The homeless population in Denver now has an abundance of life-changing resources available for them to access. And each one is under one (very large) roof.
A first-of-its-kind, 53,192-square-foot facility opened this week in the Mile High City, providing both housing and a multitude of health care services to the area's homeless population, according to The Denver Post. About three times as many examine rooms exist in the new Stout Street Health Center than in an older facility utilized by the Colorado Coalition for the Homeless, with medical and dental offices, an eye clinic and substance treatment services resting below 78 brand new apartments that have already been filled with formerly homeless residents.
John Parvensky, president of the Colorado Coalition for the Homeless, told The Denver Post that the health center is "the most advanced integration of mental and physical health care in the country for the homeless or anyone else."

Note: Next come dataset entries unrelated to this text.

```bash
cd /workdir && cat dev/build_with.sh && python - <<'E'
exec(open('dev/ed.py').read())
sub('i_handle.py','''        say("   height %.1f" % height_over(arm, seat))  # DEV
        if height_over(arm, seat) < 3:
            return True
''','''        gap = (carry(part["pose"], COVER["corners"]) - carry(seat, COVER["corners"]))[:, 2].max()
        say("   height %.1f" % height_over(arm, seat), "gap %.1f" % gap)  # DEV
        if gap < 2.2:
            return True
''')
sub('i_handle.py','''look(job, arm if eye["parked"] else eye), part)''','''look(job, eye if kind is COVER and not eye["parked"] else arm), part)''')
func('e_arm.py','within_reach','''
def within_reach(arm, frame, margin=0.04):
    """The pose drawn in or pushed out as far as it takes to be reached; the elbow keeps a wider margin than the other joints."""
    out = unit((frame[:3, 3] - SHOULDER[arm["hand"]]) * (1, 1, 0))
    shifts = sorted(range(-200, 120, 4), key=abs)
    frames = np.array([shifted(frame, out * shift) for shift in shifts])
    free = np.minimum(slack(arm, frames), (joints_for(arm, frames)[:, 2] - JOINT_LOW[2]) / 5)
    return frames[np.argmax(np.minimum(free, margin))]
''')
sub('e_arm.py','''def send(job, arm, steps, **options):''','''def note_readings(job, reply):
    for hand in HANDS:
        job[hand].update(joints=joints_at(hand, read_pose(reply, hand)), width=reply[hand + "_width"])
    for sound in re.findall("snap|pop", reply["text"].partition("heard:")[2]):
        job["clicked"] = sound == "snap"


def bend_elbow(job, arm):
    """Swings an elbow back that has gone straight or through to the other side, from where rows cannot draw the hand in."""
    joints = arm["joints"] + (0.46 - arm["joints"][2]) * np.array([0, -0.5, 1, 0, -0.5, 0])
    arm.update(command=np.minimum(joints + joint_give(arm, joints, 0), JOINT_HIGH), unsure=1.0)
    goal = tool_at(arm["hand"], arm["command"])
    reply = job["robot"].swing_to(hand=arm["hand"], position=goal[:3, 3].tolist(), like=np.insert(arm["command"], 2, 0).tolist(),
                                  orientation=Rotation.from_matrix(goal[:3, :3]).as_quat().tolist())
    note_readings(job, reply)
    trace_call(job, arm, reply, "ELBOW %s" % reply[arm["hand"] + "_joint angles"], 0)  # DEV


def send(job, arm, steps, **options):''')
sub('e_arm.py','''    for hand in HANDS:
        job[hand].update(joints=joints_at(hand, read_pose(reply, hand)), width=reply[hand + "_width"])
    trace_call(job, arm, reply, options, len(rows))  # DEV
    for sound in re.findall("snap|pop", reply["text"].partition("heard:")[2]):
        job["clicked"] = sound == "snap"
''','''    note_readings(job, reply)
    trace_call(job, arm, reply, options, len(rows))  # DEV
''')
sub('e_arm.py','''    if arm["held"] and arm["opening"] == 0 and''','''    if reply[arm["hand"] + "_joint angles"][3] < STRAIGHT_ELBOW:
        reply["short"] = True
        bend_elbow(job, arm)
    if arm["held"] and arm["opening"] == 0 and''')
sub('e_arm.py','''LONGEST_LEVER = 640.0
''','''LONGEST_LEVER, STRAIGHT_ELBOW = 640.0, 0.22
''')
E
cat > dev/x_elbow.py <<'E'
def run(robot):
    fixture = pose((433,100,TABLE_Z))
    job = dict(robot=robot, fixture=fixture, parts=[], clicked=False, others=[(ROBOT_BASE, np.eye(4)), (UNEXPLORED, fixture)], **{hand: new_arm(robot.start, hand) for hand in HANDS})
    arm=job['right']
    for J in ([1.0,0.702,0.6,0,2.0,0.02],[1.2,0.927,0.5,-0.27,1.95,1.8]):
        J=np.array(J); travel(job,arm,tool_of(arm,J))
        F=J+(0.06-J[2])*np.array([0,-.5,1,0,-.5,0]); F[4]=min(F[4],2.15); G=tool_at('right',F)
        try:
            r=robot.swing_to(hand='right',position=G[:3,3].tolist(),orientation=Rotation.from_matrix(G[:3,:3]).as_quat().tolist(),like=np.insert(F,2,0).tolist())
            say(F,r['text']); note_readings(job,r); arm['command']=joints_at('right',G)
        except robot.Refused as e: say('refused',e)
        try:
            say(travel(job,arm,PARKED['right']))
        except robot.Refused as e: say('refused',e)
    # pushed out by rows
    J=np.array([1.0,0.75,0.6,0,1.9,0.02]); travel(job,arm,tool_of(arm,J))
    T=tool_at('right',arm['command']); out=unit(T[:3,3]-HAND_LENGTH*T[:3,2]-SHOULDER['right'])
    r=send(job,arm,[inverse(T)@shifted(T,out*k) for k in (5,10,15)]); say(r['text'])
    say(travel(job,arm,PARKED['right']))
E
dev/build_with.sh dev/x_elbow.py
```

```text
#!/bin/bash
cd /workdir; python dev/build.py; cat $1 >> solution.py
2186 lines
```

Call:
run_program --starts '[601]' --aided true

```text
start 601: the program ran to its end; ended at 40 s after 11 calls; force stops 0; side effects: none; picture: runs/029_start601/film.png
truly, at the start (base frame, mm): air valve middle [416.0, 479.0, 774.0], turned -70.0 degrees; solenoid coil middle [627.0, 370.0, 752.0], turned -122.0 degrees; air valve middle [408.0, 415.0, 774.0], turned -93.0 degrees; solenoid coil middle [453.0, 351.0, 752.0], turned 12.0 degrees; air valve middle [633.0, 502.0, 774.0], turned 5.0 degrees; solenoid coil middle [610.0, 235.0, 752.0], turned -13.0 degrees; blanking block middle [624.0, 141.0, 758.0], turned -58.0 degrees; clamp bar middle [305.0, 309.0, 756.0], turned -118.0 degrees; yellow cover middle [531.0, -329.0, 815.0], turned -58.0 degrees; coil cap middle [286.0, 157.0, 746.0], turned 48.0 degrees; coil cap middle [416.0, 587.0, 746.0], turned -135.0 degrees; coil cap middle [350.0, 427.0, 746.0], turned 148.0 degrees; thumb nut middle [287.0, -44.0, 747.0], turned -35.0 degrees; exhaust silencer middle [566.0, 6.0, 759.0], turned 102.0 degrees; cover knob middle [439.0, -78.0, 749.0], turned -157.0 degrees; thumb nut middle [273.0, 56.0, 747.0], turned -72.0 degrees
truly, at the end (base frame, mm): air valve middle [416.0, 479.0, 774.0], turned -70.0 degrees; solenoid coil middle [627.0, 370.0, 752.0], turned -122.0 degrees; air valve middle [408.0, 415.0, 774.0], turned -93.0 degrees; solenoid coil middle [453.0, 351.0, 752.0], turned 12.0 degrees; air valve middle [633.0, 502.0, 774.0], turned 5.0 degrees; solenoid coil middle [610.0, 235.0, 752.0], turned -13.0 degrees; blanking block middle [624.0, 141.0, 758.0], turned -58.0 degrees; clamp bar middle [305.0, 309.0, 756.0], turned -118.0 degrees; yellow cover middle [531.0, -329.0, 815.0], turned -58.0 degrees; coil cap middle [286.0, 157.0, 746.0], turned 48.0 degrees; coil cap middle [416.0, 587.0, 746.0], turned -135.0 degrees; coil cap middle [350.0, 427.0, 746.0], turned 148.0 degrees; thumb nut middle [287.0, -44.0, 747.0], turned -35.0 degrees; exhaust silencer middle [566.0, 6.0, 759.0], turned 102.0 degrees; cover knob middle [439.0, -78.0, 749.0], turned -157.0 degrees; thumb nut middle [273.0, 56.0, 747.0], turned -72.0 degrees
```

Even former President Bill Clinton is excited about what the facility means for Denver's most vulnerable residents. He visited the center while it was still under construction in June, saying he was "very impressed" with what he saw, according to NBC 9 News.
The coalition had lobbied to construct the $35 million facility with help from city, state, federal and private funds. Stout Street Health Center will be able to continue operation because of federal reimbursements made possible through the Affordable Care Act, as the legislation dramatically increased the number of homeless patients who qualify for Medicaid: This year, 65 percent of those serviced by the coalition were medically insured, as opposed to just 15 percent before Obamacare took effect, Parvensky told NBC 9 News.
Last year, the coalition provided health care services to 13,323 men, women and children of all ages, accoring to the organization's website. Because of the expansion of space and services, however, Parvensky said the health center will be able to serve 50 percent more people -- a crucial improvement, as up to 2,000 people had been on the waiting list for mental health services alone at the old facility.
And concerned taxpayers need not fret: The center is expected to reduce both state and local costs for emergency health care, detox and other services by 30 percent each year, Parvensky told The Denver Post.
Bobbie Vaughs, who had been homeless for about a year prior to securing her new apartment above the facility, said the people who made the health center possible have transformed her life.
"Without them," she told NBC 9 News. "I don't know where I would be."